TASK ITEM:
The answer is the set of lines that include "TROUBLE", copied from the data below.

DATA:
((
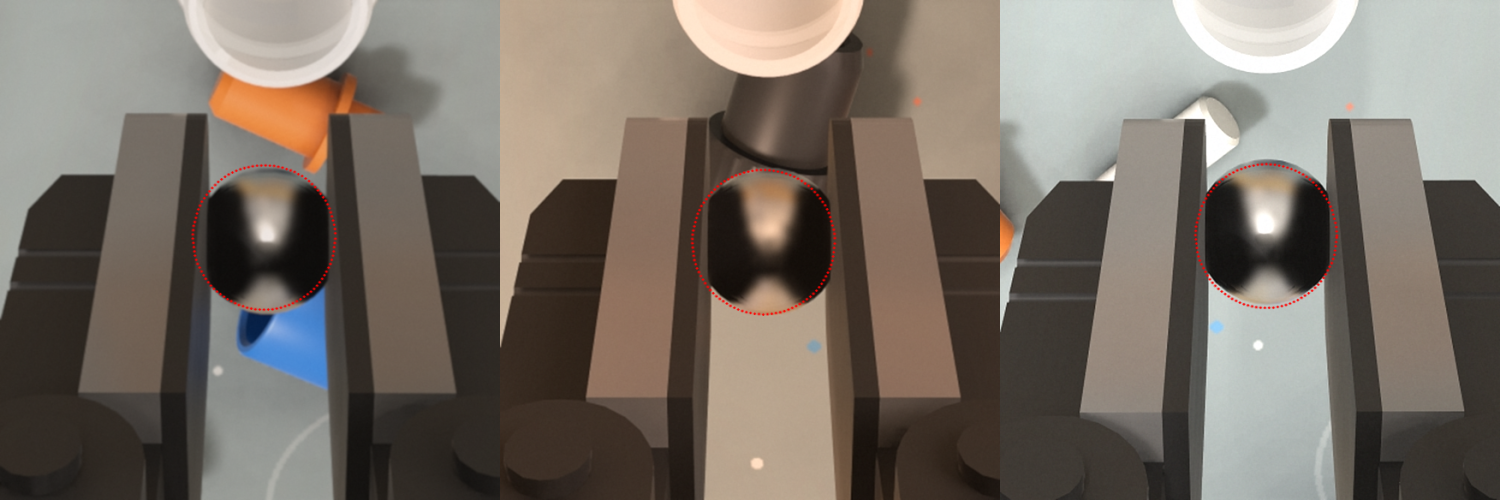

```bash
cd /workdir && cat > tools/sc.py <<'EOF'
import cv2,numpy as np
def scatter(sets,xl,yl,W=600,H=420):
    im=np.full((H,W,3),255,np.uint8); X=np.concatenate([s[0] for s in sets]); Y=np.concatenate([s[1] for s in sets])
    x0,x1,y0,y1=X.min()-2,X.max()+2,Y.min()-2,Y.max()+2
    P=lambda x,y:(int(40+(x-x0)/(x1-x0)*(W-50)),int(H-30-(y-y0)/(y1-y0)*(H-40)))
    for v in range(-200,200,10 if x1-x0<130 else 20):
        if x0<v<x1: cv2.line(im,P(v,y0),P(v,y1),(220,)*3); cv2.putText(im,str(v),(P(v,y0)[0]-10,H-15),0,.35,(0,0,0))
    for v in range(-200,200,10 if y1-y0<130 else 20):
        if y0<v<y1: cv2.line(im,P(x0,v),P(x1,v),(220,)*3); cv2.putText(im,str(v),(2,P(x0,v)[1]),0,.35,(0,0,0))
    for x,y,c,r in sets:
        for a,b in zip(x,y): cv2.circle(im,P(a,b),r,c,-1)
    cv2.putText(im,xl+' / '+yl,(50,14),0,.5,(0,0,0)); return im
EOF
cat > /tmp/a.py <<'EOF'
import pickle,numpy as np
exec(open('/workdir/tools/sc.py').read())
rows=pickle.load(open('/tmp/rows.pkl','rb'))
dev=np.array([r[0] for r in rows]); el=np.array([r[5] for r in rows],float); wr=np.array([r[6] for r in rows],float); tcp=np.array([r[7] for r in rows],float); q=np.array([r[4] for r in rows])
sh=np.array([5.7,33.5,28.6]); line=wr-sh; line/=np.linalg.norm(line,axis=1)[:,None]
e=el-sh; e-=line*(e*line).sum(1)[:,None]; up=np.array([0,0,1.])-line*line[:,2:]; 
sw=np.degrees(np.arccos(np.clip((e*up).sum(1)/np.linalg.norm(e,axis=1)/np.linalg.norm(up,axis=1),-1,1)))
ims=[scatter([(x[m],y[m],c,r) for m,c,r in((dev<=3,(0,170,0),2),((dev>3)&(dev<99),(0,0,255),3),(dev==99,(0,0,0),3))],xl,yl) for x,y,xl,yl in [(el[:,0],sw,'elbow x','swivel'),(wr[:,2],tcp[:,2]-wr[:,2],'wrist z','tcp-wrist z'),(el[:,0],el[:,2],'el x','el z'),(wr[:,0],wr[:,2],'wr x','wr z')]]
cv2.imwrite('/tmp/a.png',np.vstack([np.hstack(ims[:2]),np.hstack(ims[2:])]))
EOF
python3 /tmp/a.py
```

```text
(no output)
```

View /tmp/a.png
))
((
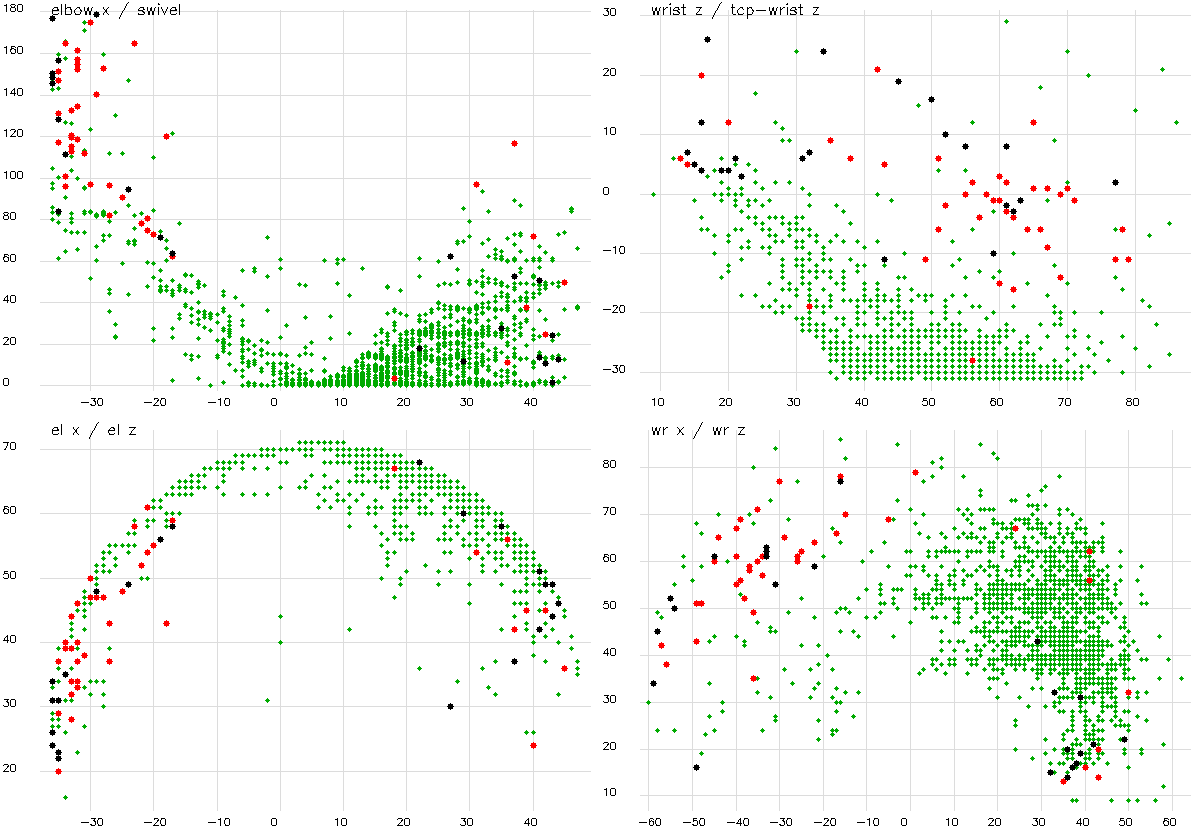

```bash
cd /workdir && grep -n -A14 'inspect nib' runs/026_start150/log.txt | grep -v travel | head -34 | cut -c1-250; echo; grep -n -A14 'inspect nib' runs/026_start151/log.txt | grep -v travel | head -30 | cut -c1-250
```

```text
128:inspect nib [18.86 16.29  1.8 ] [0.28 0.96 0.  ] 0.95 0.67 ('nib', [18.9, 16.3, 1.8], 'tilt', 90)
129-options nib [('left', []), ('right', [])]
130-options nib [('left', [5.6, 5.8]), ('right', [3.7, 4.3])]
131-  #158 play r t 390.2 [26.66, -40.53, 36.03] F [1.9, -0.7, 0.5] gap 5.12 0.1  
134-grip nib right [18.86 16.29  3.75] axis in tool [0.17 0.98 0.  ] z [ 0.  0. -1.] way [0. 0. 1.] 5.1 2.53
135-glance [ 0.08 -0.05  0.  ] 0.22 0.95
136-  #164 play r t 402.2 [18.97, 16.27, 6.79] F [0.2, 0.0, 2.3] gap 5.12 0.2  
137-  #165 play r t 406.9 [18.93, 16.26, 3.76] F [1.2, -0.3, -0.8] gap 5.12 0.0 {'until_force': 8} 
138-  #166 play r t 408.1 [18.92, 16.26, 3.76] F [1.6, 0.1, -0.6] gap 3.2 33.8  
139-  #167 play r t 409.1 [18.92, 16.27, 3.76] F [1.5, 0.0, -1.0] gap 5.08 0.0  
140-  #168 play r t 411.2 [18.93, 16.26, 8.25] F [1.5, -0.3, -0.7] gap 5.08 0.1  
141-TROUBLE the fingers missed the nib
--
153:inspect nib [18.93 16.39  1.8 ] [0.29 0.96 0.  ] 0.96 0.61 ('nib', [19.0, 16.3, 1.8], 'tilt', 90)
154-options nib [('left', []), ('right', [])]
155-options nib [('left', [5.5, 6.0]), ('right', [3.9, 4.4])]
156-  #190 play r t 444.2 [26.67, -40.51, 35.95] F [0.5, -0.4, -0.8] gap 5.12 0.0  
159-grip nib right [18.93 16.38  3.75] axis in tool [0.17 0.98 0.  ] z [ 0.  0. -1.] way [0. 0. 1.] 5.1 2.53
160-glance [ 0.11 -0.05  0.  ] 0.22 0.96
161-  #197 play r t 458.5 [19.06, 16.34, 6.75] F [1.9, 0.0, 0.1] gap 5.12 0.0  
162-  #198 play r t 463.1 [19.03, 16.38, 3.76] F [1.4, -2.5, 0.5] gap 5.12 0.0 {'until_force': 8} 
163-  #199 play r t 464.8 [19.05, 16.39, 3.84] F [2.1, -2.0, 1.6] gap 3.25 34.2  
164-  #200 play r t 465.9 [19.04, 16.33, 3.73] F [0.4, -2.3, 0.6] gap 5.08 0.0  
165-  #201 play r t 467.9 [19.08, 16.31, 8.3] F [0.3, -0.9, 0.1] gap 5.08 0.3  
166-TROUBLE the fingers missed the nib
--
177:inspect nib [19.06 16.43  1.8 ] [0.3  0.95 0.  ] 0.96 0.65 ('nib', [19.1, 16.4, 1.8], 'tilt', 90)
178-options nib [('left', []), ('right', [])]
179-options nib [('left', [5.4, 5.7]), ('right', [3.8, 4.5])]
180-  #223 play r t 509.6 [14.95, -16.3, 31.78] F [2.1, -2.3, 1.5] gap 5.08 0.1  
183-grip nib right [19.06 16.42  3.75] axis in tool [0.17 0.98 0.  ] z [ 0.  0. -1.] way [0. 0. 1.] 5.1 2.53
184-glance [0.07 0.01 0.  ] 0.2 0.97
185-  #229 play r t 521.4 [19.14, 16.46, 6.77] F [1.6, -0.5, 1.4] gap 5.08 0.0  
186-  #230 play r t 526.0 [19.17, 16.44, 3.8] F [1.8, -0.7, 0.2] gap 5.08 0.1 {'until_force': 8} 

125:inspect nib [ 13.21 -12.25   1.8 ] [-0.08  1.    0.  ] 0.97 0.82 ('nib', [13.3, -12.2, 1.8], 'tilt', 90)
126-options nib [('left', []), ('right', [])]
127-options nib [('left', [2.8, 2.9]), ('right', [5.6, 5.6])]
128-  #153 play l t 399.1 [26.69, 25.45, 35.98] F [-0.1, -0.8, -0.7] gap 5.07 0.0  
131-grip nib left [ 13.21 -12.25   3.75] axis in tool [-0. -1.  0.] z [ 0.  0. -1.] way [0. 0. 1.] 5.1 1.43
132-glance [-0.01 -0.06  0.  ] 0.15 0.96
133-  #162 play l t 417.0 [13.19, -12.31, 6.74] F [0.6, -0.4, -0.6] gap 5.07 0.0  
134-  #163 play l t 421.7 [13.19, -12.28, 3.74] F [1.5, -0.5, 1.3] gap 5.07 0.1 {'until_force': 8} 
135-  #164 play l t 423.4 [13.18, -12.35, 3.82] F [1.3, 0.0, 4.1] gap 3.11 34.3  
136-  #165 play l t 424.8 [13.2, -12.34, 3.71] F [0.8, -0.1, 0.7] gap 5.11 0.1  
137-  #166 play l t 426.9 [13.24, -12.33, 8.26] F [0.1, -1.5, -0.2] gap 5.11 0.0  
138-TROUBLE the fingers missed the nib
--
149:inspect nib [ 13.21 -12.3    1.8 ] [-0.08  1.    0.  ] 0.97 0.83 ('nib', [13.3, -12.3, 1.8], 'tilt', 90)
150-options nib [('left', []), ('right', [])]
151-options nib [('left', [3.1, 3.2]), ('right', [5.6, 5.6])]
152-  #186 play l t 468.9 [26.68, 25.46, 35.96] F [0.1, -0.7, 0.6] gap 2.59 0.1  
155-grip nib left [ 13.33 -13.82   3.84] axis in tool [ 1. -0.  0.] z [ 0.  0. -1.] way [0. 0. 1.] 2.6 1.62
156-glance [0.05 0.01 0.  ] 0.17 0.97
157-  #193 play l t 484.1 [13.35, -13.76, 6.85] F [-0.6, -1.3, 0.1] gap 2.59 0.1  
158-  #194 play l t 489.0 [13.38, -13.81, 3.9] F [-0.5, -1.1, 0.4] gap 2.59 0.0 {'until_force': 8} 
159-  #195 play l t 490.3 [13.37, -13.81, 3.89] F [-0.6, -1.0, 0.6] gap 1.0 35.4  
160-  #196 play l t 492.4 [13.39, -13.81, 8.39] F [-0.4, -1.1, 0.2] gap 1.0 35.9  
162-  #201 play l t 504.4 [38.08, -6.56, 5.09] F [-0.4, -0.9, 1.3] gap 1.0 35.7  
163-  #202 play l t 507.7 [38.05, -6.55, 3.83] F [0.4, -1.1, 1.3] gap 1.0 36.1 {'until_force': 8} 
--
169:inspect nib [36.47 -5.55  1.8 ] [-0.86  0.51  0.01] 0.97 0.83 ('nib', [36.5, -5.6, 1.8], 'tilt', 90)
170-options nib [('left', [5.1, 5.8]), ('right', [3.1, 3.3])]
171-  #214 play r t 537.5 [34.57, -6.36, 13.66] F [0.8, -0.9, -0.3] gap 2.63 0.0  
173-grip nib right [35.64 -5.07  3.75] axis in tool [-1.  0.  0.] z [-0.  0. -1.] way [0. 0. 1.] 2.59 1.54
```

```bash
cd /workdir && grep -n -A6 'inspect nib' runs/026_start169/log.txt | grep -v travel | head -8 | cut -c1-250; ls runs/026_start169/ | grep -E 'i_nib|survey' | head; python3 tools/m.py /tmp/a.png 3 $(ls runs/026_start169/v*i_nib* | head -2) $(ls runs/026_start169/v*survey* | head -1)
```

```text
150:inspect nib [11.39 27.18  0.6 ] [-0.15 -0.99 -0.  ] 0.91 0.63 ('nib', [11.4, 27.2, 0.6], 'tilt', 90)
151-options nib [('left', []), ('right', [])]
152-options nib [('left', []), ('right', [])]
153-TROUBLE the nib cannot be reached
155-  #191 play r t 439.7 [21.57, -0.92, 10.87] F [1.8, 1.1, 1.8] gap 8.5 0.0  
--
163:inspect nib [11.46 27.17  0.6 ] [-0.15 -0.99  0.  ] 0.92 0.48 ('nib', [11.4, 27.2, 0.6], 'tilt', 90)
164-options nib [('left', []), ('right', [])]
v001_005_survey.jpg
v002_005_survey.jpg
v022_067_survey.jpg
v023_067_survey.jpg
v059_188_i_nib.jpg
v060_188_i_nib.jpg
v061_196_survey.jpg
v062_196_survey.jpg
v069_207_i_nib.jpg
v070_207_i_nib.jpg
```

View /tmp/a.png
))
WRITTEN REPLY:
141-TROUBLE the fingers missed the nib
166-TROUBLE the fingers missed the nib
138-TROUBLE the fingers missed the nib
153-TROUBLE the nib cannot be reached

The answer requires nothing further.